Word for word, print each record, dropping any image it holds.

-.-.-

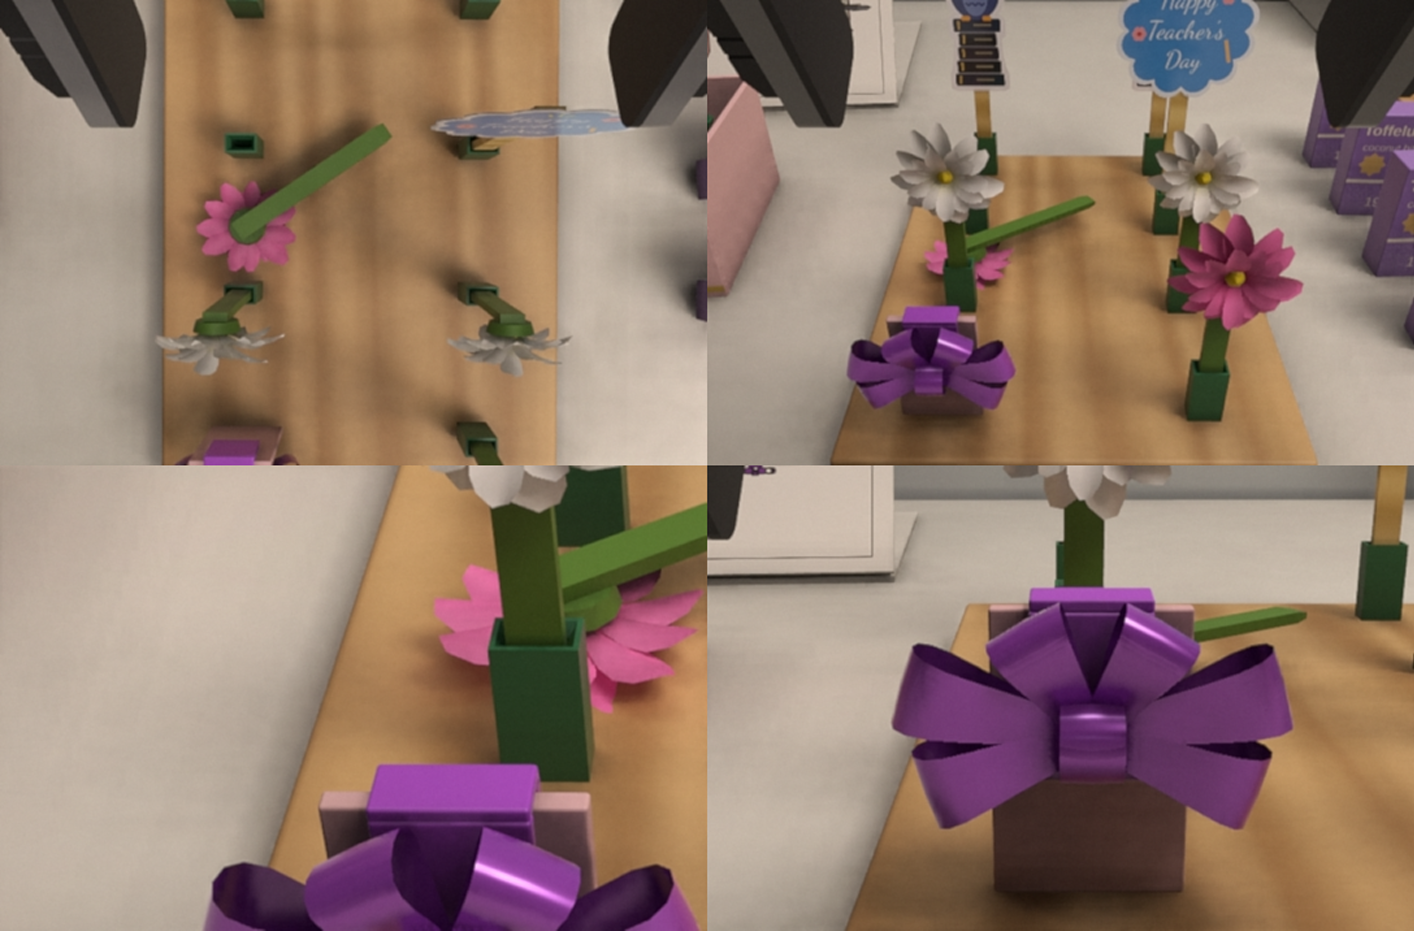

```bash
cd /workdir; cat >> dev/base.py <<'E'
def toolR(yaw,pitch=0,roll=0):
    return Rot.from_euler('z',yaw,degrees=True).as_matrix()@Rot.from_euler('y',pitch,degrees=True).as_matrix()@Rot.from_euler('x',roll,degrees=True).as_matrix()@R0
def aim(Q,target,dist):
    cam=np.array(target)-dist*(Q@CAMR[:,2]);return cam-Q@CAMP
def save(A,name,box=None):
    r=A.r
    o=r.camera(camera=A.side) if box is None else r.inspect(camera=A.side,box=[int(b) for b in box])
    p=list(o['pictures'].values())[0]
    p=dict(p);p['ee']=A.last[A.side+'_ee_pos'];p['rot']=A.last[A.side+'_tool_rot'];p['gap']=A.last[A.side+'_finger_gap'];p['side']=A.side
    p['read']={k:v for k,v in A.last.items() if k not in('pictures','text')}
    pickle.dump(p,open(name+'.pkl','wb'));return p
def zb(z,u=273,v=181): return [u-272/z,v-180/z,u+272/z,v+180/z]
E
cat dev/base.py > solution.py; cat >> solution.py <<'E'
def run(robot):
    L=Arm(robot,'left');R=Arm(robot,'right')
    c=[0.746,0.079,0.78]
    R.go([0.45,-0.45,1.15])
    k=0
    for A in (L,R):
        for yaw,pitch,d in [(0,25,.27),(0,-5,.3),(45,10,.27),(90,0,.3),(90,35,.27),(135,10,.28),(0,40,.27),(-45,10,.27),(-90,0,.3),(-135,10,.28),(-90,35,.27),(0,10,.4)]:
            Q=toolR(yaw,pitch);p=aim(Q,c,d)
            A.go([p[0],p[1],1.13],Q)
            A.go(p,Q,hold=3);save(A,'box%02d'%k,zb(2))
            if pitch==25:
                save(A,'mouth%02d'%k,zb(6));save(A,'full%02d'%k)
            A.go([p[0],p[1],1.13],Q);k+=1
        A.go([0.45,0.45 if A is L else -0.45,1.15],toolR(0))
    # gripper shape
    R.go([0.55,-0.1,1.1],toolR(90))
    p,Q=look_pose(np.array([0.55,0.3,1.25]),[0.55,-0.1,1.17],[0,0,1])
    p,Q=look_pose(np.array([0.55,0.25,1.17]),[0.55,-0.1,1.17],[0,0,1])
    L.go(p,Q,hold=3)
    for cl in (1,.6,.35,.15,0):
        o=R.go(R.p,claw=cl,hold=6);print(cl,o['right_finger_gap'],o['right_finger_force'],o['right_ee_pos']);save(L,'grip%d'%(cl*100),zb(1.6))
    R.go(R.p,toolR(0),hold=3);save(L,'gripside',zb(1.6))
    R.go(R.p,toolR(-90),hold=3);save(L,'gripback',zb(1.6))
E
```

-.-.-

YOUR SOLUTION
```bash
cd /workdir; cat >> dev/base.py <<'E'
def toolR(yaw,pitch=0,roll=0):
    return Rot.from_euler('z',yaw,degrees=True).as_matrix()@Rot.from_euler('y',pitch,degrees=True).as_matrix()@Rot.from_euler('x',roll,degrees=True).as_matrix()@R0
def aim(Q,target,dist):
    cam=np.array(target)-dist*(Q@CAMR[:,2]);return cam-Q@CAMP
def save(A,name,box=None):
    r=A.r
    o=r.camera(camera=A.side) if box is None else r.inspect(camera=A.side,box=[int(b) for b in box])
    p=list(o['pictures'].values())[0]
    p=dict(p);p['ee']=A.last[A.side+'_ee_pos'];p['rot']=A.last[A.side+'_tool_rot'];p['gap']=A.last[A.side+'_finger_gap'];p['side']=A.side
    p['read']={k:v for k,v in A.last.items() if k not in('pictures','text')}
    pickle.dump(p,open(name+'.pkl','wb'));return p
def zb(z,u=273,v=181): return [u-272/z,v-180/z,u+272/z,v+180/z]
E
cat dev/base.py > solution.py; cat >> solution.py <<'E'
def run(robot):
    L=Arm(robot,'left');R=Arm(robot,'right')
    c=[0.746,0.079,0.78]
    R.go([0.45,-0.45,1.15])
    k=0
    for A in (L,R):
        for yaw,pitch,d in [(0,25,.27),(0,-5,.3),(45,10,.27),(90,0,.3),(90,35,.27),(135,10,.28),(0,40,.27),(-45,10,.27),(-90,0,.3),(-135,10,.28),(-90,35,.27),(0,10,.4)]:
            Q=toolR(yaw,pitch);p=aim(Q,c,d)
            A.go([p[0],p[1],1.13],Q)
            A.go(p,Q,hold=3);save(A,'box%02d'%k,zb(2))
            if pitch==25:
                save(A,'mouth%02d'%k,zb(6));save(A,'full%02d'%k)
            A.go([p[0],p[1],1.13],Q);k+=1
        A.go([0.45,0.45 if A is L else -0.45,1.15],toolR(0))
    # gripper shape
    R.go([0.55,-0.1,1.1],toolR(90))
    p,Q=look_pose(np.array([0.55,0.3,1.25]),[0.55,-0.1,1.17],[0,0,1])
    p,Q=look_pose(np.array([0.55,0.25,1.17]),[0.55,-0.1,1.17],[0,0,1])
    L.go(p,Q,hold=3)
    for cl in (1,.6,.35,.15,0):
        o=R.go(R.p,claw=cl,hold=6);print(cl,o['right_finger_gap'],o['right_finger_force'],o['right_ee_pos']);save(L,'grip%d'%(cl*100),zb(1.6))
    R.go(R.p,toolR(0),hold=3);save(L,'gripside',zb(1.6))
    R.go(R.p,toolR(-90),hold=3);save(L,'gripback',zb(1.6))
E
```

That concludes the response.